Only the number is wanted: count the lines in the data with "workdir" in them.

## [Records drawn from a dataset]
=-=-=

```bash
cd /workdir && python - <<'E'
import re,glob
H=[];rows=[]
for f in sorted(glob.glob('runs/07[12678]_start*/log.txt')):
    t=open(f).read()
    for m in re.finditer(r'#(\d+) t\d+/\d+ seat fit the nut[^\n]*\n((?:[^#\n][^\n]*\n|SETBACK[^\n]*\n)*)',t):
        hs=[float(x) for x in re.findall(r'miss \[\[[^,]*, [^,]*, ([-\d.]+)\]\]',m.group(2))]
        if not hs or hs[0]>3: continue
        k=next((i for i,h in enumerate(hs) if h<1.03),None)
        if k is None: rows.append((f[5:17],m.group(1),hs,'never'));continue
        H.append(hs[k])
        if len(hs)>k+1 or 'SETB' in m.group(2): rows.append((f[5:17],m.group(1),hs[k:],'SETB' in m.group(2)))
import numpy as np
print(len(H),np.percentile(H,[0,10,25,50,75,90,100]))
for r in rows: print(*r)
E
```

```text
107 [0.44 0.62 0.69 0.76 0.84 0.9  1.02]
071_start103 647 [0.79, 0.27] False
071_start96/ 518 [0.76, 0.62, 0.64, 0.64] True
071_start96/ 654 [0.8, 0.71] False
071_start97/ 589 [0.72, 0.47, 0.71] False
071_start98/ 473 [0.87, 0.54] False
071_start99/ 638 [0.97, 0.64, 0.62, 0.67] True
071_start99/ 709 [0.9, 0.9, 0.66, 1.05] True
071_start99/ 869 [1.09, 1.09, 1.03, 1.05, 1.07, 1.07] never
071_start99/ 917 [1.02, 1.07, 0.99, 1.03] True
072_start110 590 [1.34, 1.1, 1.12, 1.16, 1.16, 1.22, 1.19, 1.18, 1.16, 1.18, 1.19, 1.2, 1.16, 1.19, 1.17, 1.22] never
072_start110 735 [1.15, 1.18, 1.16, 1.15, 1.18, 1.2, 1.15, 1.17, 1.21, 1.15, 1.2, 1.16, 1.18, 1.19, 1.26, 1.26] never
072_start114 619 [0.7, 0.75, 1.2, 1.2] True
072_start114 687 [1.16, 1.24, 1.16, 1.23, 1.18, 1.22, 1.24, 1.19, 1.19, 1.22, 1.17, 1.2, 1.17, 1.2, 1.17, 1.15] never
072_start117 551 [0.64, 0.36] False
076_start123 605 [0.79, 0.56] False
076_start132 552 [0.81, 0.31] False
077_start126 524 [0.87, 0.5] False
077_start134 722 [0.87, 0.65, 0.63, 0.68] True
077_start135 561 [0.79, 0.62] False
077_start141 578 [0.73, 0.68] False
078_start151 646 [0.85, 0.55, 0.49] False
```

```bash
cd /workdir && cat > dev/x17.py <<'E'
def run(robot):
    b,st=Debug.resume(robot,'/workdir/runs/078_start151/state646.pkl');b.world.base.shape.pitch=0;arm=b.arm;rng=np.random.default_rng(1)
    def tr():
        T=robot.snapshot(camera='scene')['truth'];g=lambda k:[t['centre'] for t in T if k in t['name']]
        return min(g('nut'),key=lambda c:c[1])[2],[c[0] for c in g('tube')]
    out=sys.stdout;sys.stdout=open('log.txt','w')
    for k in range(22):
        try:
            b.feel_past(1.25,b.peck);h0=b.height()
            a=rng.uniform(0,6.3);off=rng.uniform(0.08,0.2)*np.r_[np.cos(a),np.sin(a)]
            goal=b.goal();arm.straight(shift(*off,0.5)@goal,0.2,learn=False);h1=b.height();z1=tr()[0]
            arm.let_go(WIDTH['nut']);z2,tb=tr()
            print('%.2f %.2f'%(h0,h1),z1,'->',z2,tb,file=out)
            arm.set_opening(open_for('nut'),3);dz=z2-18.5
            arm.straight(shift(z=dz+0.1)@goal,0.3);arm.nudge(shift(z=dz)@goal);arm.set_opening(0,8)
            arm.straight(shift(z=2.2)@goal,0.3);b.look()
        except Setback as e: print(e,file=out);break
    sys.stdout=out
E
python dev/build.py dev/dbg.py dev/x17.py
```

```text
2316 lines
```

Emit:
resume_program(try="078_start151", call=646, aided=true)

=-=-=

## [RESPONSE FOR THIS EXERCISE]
3